As he had been told, it was a comparatively modest house for its prime location; and when his ring on the bell was answered he found Mrs. Velma Yanstead no less modest, in a neck-high housecoat of some starchy material which was so studiously respectable that it proclaimed almost aggressively that her virtue mattered more to her than her comfort. And yet, somewhat paradoxically, that did not make her forbidding. She was fat and forty and heartily uncomplicated.
"I'm from the Miami Guardian," he said, with conscienceless aplomb. "As you know, we have a Palm Beach section in our Sunday edition, and of course we'll have to print something about Mr. Cardman and his will. Is there anything you'd like to say about it for publication?"

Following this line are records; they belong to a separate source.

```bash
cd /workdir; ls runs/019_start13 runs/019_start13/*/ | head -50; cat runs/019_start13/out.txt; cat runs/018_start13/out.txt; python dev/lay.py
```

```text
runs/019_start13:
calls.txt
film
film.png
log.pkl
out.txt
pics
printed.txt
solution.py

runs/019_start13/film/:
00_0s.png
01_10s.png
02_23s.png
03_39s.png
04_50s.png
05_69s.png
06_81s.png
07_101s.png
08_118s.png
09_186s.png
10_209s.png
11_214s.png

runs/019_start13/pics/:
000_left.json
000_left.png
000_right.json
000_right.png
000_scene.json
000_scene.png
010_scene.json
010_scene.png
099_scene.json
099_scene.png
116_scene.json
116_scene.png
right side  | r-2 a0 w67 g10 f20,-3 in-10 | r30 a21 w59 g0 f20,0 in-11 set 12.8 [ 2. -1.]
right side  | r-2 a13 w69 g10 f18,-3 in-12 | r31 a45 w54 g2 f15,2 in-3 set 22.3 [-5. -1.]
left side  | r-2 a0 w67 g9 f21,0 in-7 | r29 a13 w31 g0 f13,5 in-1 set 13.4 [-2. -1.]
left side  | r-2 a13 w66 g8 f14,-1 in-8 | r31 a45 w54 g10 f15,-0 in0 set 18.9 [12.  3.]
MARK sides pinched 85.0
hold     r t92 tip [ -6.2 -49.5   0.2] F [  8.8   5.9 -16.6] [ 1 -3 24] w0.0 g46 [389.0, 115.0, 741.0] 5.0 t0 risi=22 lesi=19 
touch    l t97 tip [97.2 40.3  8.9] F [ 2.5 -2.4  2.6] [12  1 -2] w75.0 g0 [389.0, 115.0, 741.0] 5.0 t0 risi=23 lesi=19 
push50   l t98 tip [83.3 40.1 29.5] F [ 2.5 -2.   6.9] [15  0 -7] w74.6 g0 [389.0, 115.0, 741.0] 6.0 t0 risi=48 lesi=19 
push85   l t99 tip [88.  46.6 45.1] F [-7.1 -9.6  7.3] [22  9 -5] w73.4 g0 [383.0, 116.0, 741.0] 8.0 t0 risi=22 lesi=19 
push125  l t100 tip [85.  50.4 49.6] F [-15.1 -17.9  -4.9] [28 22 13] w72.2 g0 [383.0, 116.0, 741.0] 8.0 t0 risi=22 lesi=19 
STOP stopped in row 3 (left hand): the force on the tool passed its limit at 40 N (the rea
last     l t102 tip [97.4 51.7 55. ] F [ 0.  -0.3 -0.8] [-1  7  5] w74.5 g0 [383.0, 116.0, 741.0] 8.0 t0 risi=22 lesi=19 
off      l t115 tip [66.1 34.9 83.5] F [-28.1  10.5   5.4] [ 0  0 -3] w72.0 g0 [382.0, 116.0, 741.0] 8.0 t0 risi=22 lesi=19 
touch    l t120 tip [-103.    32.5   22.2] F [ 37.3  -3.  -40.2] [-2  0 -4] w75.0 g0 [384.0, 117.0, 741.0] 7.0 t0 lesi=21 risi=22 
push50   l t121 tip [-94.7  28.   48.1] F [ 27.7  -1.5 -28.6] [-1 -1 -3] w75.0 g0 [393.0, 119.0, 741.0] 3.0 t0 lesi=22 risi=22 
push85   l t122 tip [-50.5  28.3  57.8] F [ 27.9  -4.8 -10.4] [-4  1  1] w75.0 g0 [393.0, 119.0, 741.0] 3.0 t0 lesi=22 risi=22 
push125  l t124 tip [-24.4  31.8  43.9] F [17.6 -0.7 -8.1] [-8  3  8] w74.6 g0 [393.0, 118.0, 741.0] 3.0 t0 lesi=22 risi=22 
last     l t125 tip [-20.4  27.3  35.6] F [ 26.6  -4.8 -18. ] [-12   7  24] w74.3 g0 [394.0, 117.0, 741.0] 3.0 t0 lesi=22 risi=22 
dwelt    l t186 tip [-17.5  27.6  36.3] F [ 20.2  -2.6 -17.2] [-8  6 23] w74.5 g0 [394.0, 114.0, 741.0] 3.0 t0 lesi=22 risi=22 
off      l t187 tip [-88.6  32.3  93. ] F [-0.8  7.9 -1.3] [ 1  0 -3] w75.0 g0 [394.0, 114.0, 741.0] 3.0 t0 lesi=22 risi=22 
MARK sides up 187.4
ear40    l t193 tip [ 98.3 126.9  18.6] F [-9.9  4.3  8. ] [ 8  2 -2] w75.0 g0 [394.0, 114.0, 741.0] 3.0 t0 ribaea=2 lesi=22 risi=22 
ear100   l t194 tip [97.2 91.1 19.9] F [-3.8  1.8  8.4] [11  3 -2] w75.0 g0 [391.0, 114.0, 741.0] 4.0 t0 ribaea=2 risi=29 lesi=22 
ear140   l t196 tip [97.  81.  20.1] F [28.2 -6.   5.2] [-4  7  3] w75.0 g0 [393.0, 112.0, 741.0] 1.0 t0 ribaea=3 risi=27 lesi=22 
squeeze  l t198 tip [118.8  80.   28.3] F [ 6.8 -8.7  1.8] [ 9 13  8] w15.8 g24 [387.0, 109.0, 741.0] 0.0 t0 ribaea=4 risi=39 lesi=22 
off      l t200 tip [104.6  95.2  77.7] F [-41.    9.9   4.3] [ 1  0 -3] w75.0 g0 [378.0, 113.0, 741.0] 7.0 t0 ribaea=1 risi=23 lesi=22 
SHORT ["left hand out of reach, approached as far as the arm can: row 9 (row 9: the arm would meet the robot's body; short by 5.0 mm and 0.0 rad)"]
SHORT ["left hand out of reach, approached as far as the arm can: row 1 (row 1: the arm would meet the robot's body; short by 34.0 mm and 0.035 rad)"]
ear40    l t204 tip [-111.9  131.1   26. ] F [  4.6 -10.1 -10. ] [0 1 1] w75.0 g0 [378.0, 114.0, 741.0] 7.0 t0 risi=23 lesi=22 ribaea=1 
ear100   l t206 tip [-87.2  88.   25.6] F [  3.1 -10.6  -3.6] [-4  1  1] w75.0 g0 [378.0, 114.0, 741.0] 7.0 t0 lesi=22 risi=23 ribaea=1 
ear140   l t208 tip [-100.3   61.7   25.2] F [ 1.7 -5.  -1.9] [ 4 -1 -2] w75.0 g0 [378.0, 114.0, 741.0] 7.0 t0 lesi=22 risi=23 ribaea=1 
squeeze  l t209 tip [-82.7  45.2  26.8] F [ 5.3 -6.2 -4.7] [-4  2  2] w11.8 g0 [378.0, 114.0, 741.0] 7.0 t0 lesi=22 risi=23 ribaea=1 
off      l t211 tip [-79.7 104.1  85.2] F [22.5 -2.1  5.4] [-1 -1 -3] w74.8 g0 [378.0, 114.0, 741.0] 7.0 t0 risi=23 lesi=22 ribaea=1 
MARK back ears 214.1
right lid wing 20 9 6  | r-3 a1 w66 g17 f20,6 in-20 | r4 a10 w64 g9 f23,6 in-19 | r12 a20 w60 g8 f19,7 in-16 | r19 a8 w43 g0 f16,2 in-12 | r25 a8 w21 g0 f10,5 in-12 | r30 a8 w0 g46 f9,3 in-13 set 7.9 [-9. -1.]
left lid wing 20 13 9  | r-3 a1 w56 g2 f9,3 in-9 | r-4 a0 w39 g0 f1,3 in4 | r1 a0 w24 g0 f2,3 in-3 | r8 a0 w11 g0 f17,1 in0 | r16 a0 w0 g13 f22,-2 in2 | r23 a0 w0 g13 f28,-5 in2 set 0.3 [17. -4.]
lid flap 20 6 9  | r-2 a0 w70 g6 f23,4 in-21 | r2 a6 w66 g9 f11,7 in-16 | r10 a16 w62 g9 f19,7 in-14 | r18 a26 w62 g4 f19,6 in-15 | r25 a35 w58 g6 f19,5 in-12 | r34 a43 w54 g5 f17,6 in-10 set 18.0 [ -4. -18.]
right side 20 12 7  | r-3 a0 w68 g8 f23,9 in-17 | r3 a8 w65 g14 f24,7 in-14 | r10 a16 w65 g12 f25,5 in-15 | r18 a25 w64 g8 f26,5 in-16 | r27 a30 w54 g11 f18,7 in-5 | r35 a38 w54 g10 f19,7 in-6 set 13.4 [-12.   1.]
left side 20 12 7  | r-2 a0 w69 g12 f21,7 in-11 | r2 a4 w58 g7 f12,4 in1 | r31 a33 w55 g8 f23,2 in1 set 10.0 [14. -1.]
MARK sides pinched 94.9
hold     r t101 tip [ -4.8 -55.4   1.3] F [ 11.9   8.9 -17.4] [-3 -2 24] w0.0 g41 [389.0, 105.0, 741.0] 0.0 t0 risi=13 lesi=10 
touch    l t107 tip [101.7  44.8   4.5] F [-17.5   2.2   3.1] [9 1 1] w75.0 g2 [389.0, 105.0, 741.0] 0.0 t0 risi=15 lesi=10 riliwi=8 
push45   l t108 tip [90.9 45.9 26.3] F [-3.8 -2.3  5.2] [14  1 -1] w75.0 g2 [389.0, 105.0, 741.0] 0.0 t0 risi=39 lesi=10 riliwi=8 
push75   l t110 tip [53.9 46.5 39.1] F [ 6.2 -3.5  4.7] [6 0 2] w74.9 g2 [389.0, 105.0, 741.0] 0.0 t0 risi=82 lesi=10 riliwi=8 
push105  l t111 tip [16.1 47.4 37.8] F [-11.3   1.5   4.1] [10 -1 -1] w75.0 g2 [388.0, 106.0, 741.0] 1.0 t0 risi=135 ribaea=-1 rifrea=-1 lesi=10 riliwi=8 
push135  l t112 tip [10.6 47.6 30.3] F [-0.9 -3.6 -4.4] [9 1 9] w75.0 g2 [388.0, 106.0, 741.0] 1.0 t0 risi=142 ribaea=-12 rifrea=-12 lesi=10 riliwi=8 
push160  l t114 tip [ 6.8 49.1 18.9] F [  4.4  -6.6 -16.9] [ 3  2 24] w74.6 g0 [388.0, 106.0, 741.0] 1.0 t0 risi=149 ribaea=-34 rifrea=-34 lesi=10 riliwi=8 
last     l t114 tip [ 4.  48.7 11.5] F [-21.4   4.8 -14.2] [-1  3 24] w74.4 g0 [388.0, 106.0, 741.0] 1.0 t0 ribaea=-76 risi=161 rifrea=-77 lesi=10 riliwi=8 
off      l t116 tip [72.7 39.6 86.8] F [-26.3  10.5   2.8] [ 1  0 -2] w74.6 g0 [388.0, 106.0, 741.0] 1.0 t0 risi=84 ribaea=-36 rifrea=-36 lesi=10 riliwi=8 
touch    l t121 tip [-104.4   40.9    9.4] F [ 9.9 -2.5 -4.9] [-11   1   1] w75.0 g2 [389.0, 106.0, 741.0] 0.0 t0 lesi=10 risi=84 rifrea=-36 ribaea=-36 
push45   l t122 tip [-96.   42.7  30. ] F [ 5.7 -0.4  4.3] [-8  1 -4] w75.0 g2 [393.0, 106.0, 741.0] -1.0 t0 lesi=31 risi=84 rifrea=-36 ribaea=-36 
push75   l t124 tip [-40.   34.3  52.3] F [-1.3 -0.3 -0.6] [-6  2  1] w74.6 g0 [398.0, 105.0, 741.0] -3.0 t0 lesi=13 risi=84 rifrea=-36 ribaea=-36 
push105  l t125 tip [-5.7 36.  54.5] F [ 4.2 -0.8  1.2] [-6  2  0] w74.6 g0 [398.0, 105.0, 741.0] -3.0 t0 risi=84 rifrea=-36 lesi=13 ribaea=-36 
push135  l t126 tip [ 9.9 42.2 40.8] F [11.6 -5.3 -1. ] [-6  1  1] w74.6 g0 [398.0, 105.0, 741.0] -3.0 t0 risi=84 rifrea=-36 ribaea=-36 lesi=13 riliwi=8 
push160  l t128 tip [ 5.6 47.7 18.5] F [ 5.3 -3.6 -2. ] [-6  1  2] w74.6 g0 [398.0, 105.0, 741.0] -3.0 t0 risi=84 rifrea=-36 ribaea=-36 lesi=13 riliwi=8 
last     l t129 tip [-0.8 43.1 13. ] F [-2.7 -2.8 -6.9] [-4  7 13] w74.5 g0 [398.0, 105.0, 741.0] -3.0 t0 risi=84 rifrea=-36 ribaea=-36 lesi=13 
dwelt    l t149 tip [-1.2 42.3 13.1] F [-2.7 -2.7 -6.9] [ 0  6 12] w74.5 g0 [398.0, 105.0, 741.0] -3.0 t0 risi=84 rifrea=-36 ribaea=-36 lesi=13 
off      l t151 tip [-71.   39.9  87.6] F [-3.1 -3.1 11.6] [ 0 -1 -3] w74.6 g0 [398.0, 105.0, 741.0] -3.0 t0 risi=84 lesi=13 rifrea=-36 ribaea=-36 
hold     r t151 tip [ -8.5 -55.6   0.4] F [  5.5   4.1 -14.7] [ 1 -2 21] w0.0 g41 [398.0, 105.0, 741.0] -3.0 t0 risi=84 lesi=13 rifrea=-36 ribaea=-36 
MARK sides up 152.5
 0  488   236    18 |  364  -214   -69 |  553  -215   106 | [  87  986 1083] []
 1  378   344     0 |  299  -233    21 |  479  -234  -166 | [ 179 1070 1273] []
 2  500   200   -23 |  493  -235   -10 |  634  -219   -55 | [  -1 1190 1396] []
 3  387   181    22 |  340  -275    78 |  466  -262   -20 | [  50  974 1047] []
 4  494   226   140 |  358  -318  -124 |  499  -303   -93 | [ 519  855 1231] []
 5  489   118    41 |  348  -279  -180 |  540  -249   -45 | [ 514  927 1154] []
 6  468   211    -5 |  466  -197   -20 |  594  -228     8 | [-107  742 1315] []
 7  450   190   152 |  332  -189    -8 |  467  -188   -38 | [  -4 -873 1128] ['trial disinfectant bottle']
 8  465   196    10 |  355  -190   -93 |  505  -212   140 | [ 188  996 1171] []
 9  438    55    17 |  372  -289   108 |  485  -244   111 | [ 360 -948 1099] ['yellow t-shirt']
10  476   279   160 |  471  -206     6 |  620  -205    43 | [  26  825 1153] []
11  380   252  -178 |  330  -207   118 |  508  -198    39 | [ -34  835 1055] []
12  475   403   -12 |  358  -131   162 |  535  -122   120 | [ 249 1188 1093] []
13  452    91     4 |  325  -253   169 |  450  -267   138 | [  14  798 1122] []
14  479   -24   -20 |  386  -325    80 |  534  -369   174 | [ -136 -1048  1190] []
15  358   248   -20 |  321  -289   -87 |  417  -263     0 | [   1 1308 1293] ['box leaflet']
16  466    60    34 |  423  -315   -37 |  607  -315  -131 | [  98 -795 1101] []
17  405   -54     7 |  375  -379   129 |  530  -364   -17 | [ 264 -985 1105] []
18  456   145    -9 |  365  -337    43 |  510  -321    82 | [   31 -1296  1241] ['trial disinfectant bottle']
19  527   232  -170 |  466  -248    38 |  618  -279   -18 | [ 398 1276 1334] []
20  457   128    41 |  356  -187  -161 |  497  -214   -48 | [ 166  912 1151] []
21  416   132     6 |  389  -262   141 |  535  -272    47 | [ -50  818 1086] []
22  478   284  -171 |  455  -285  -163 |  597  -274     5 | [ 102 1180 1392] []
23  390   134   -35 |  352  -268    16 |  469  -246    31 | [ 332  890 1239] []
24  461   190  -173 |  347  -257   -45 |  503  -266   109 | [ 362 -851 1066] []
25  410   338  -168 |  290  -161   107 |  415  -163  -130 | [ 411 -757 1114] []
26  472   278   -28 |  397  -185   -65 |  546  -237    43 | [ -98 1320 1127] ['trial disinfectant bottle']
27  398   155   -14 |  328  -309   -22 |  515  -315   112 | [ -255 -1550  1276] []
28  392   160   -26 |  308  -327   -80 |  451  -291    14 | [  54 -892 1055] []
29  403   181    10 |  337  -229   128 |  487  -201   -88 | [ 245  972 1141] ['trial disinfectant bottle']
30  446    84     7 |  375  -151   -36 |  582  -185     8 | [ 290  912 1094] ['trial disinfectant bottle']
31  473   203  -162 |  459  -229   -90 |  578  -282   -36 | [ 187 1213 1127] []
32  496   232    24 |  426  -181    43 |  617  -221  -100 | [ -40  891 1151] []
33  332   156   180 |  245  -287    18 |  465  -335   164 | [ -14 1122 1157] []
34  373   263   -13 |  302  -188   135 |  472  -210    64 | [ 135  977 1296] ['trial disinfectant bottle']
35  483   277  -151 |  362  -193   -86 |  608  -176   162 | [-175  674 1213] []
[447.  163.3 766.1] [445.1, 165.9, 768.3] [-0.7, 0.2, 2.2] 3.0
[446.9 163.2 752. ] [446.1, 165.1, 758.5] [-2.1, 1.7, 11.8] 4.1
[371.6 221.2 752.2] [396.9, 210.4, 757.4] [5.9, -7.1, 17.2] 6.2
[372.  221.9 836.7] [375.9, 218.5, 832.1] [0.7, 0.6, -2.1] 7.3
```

"Well, really!" She was neither coy nor antagonistic, but just diffident enough to be likeable. "I'd no idea that would be news."
"A quarter of a million dollars is still news, Mrs. Yanstead, even in these inflated times. May I come in for a few minutes?"
The living-room was like a million middle-class Florida living-rooms, undistinguished by planned interior decoration or obtrusive eccentricity. It was furnished with what can best be described as furniture — more or less functional things with legs, arms, seats, or flat surfaces. The general tone, especially of the bric-a-brac, perhaps had a grandmotherly or old-maidish tinge which Mr. Cardman had clearly had no solitary urge to change; but it was not strenuously slanted towards the antique, and it certainly did not suggest wealth or extravagance.
"You sound rather like him," Mrs. Yanstead said amiably. "Always talking about inflation, he was, and twenty-five cent dollars and recessions and I don't know what else. I never argued with him — that was his hobby, and it was none of my business."
"You had no idea how wealthy he was?"
"I never thought about it. I knew he must 've been fairly comfortably off, but he didn't spend as if he had it to throw away."
"You weren't in his confidence at all personally?"
The question could hardly have been phrased more perfectly, without the slightest hint at which she could have taken offense, but open to her to answer as fully as she might be inclined.
"He was just like any other patient; but I've always got on well with my patients." She stated it as a matter of professional pride warmed by human satisfaction. "You can't do them much good if you don't get on with them. I wasn't like a servant, of course — we played cribbage and watched television together, and everything like that. But there was nothing romantic about it."